The NATO summit in Lisbon has really helped to solidify lessons for conflicts in the 21st century which have already been experienced in Iraq and Afghanistan. These include lessons around the fact that military means are no longer sufficient for dealing with conflicts in this century, where entrenched societal, cultural, and economic aspects of struggles play as big a role as military conflict, and need to be dealt with side by side in order to achieve a successful outcome.
NATO and the Islamic World
NATO’s relations with the Islamic world can be divided in to cold war era and the post-cold war period. During the cold war, the forces acting upon the region of Middle East, South and Central Asia were divided in to Soviet dominated Warsaw Pact, American led NATO alliance, and the Non Aligned Movement (NAM).
Protracted conflicts in Iraq and Afghanistan have created an alarming levels of negative perceptions for the US and NATO. As has been pointed out by PoliTact previously, the core of Muslim world appears to be on a trajectory away from NATO and US, and becoming increasingly Chinese centric. Furthermore, the recent events in the Middle East related to Flotilla incident, have decisively shifted the balance of power there from Saudi block and in favor of Turkey. These changes would have dramatic implications for the politics of the Islamic world.

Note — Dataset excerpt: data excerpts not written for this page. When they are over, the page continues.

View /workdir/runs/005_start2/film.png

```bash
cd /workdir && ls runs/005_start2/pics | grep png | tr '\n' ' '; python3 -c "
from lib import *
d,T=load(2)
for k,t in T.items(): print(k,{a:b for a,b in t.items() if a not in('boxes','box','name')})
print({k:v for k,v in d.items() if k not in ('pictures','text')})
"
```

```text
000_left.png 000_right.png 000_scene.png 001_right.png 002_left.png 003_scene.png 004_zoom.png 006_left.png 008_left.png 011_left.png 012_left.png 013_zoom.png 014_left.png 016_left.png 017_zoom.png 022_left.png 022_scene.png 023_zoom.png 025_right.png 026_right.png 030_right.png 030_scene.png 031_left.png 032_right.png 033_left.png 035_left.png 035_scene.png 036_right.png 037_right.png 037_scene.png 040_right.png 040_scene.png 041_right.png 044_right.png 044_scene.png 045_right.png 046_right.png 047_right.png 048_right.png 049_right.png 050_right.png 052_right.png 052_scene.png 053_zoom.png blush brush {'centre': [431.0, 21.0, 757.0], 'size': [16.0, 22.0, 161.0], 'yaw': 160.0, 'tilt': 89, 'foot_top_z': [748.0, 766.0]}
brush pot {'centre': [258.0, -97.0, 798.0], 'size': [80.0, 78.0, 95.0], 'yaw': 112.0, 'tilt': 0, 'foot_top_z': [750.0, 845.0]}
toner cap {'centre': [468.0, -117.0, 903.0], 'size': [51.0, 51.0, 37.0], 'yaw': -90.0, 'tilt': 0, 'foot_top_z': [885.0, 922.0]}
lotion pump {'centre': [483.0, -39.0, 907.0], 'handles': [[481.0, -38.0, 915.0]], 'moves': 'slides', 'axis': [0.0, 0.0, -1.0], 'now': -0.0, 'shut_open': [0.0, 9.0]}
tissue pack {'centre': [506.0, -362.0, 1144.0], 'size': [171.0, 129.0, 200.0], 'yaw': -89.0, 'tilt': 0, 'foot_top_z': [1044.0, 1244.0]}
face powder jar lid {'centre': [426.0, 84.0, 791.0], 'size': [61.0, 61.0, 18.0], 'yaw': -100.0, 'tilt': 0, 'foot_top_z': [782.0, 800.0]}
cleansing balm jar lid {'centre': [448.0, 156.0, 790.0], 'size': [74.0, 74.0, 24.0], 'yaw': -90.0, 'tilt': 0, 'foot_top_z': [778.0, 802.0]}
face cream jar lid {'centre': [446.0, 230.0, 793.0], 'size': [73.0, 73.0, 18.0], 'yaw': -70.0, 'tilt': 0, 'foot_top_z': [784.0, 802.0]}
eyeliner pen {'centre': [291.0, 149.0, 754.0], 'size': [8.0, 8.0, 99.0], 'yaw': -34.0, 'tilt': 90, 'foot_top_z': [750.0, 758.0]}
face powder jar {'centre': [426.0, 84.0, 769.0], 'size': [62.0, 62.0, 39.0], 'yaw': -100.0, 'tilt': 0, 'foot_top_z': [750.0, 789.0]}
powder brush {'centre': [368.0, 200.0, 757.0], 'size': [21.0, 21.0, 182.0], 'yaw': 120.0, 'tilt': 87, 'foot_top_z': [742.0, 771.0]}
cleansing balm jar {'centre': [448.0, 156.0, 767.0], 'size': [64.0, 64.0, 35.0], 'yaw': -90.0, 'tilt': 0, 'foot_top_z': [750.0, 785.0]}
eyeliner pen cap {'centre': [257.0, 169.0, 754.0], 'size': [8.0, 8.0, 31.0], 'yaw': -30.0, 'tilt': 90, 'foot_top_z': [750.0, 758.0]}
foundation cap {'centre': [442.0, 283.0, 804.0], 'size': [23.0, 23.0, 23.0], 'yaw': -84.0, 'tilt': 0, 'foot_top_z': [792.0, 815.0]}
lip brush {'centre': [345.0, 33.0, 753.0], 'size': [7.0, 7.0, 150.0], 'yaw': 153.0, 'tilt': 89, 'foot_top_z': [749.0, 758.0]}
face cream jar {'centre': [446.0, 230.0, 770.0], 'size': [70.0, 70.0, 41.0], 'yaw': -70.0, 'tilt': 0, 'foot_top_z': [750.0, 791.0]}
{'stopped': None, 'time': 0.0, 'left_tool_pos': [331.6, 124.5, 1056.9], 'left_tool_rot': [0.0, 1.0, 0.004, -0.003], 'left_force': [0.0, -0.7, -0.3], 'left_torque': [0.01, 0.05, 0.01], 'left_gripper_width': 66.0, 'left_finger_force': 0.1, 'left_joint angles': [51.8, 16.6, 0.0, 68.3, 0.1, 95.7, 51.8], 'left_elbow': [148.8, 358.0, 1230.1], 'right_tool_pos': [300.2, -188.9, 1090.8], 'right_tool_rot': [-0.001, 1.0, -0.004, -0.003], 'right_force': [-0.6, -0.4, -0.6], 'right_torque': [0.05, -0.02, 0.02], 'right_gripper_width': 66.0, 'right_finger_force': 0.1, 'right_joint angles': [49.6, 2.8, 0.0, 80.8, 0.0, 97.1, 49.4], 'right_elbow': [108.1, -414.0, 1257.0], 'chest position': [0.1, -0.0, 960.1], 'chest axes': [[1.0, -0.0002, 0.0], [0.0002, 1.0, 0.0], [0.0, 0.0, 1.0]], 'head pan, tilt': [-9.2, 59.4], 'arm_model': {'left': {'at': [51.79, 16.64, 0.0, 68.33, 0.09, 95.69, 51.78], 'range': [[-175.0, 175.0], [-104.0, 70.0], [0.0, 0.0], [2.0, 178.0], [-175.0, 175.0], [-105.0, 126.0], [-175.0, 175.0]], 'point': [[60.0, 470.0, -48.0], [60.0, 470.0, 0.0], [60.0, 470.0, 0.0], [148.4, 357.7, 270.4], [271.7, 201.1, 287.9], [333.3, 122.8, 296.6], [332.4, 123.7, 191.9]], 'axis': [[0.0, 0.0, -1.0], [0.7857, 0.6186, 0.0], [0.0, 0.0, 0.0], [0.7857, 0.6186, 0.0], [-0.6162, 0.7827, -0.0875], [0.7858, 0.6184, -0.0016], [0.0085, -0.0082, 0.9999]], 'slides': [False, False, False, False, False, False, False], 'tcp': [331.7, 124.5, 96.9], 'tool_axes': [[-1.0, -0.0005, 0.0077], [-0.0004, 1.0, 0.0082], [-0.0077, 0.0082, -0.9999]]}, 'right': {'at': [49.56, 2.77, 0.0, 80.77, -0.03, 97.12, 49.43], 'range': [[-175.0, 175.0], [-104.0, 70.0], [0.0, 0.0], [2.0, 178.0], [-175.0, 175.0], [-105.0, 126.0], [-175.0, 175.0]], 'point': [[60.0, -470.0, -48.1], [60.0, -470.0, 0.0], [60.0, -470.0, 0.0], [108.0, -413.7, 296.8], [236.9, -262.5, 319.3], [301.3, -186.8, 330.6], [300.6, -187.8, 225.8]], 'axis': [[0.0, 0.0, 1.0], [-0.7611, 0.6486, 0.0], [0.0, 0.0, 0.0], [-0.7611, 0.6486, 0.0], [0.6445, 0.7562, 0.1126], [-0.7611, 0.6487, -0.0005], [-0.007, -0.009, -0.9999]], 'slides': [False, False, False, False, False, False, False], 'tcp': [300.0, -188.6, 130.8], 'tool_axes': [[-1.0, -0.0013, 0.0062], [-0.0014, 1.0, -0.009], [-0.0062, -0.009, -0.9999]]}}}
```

As a result of these political drifts in Middle East, US has heightened its diplomacy with the Muslim countries of the Asia Pacific with growing reliance on Turkey for resolution of the Israeli-Palestinian conflict and in dealing with Iran. These changes would result in a decrease of influence for Saudi supported religious groups and create new tensions in the AfPak region. PoliTact has also noted that gradual alignment of Pakistan with Iran and Turkey has already strained its relations with Saudi Arabia.
In essence, the threat from resurgent Russia alone is not sufficient to shape the threat perception of NATO. While the danger from extremists is still real, economic realities are forcing European members to search for more than just military means to tackle the challenge. However, it is China that has the potential for becoming the real motivating force for the Alliance. The mounting prominence of India in NATO’s realignment, further justifies this estimate. The review of US Afghan strategy, to be announced this week, would be reflective of the realities outlined above.